To give you an idea of booze-induced insanity, I once consumed enough rum balls at a booze-free on-premises office party to feel a buzz. And then, fully primed, headed out for happy hour, which lasted until the bar closed.

If you want to read some startling statistics, check MADD’s website. Here’s a very brief summary:

  • Last year, almost 18,000 people died in alcohol-related traffic crashes.
  • Three in every ten Americans will be in a drunken driving accident some time in their lives.
  • In 2003, there were an estimated 159 million alcohol-impaired trips.
  • In 2001, about one person per minute was injured in an alcohol-related crash.

Given the prevalence of alcohol-impaired people on the roads at any given moment, the miracle may be that more people aren’t killed.

And given that several American icons are constantly in the news over their own drunken driving and subsequent escape from the consequences, it’s no wonder young Americans drink and drive. As much as we celebrate the myth of our individuality, we are merely followers in real life. And that can be dangerous.

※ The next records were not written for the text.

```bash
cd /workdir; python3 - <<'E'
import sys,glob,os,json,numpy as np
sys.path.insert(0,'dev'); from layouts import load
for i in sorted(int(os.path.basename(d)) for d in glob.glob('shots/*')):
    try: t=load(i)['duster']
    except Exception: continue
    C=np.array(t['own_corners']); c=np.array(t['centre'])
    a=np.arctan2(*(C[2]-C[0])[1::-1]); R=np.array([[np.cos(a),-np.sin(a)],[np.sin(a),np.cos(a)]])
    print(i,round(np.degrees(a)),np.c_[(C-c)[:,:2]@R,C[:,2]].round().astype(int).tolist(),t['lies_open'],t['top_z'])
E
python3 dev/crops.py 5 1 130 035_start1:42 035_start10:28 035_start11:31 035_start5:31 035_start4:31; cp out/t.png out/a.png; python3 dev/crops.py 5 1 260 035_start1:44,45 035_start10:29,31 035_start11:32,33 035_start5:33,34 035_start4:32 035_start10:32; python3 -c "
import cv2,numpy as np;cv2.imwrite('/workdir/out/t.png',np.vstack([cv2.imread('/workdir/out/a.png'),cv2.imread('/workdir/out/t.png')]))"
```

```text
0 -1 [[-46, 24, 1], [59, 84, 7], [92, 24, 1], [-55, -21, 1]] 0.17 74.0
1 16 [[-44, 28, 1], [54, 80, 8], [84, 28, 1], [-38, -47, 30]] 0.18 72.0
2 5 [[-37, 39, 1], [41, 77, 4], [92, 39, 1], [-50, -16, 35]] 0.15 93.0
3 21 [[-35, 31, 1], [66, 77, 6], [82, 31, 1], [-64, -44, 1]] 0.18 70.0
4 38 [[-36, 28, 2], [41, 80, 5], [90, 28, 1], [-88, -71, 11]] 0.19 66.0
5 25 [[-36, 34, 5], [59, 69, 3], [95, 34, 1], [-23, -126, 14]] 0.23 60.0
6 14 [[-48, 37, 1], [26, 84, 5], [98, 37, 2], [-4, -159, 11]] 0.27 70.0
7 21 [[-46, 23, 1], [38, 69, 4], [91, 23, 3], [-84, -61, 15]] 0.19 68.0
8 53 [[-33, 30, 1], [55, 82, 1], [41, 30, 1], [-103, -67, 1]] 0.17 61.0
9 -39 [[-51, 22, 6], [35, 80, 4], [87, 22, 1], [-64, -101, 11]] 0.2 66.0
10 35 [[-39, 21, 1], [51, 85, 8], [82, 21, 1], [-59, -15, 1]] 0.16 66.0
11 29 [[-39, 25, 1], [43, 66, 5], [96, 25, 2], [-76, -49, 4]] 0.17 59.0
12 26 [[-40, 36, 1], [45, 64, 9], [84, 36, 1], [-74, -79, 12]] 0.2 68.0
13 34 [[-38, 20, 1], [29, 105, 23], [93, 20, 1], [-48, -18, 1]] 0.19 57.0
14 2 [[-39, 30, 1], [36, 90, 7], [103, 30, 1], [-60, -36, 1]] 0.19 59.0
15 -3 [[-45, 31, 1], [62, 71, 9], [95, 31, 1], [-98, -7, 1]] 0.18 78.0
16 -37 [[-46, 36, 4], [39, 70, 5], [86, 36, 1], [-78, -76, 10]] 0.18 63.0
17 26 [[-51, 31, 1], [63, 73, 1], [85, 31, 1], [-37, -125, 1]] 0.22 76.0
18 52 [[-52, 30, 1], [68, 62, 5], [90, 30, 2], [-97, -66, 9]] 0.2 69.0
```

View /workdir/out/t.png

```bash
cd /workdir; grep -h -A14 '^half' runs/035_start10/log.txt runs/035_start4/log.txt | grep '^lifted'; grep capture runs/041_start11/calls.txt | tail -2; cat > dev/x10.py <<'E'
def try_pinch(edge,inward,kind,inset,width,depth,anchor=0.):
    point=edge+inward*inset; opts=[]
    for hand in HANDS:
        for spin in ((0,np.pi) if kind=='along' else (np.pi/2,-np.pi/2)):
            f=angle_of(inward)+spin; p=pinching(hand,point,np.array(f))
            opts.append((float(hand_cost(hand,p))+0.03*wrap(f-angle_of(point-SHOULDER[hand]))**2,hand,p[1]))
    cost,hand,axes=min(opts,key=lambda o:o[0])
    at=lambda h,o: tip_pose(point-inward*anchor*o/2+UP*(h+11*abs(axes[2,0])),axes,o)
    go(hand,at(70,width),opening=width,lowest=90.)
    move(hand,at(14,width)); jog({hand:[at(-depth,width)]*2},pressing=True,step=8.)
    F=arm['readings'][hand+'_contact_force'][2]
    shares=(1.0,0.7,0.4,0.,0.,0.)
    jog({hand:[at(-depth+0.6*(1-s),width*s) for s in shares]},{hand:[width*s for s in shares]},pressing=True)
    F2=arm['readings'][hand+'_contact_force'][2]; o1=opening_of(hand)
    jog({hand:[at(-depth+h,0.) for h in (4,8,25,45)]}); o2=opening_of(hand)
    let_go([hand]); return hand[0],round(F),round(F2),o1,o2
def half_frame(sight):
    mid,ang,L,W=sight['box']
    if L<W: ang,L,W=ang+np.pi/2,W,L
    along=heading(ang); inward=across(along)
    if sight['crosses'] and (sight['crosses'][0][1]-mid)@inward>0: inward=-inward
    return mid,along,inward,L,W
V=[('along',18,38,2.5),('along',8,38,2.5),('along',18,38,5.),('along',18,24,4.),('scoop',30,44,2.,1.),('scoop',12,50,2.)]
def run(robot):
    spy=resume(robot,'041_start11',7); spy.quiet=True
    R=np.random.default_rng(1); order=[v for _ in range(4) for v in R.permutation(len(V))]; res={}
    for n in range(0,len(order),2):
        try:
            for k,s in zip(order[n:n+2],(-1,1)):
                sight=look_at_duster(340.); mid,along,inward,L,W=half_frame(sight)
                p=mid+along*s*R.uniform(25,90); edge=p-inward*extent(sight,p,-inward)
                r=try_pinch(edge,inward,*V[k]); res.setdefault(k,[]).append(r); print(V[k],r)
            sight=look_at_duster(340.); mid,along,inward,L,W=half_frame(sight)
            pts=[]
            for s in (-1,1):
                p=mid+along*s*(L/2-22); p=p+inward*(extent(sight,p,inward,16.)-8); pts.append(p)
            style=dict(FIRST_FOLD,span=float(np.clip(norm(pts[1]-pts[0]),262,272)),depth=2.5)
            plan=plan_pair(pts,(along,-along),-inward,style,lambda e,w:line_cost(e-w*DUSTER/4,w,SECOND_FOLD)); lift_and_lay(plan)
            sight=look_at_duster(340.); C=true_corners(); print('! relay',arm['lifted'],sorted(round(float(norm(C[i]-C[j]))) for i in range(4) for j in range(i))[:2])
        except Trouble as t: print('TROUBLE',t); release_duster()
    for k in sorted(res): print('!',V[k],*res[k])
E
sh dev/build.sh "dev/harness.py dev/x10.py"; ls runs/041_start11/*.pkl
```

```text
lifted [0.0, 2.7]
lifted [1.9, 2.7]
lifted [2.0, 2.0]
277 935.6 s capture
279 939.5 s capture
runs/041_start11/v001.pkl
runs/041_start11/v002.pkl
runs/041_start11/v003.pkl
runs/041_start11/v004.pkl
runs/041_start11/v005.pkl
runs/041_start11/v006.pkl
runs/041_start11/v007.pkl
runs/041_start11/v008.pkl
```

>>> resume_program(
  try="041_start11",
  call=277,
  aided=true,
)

A recent highly-publicized drunken-driving death was front page news in Hawaii this morning. The Honolulu Advertiser reported that a well-known playwright had a blood-alcohol level three times the legal limit when she drove the wrong way on a freeway at 3 a.m. and rammed a car head on, killing herself and seriously injuring the driver of the other car.

One wonders about the motivation of this woman until it dawns on us that she was simply too drunk to have a motive. Booze robs the brain of reason.

How do I know these things? I’ve driven drunk more times than I can count and been involved in several accidents when I was so drunk I didn’t even realize what had happened until a passenger informed me that we had just been involved in a head on collision. The other driver left the scene. He or she was obviously drunker than me. The accident didn’t teach me anything.

With boozing so prevalent, somewhere, someday, someone reading this will be killed in a drunken driving accident. You’re safer in Iraq than you are on the roads in America, especially during the season of merriment.

As I write, there are seven more days until Christmas. Some of you may prefer another name, Hanukah, perhaps, or the generic Holiday Season. It’s each person’s call. The meaning of the season can be summed up in many ways. I prefer “sobriety on Earth and good will toward men and women.”

You might think about trying my own approach to a sober lifestyle. For more than twenty years, my preferred drink has been a double Diet Coke on the rocks. I’ll take a caffeine habit over a booze habit any day.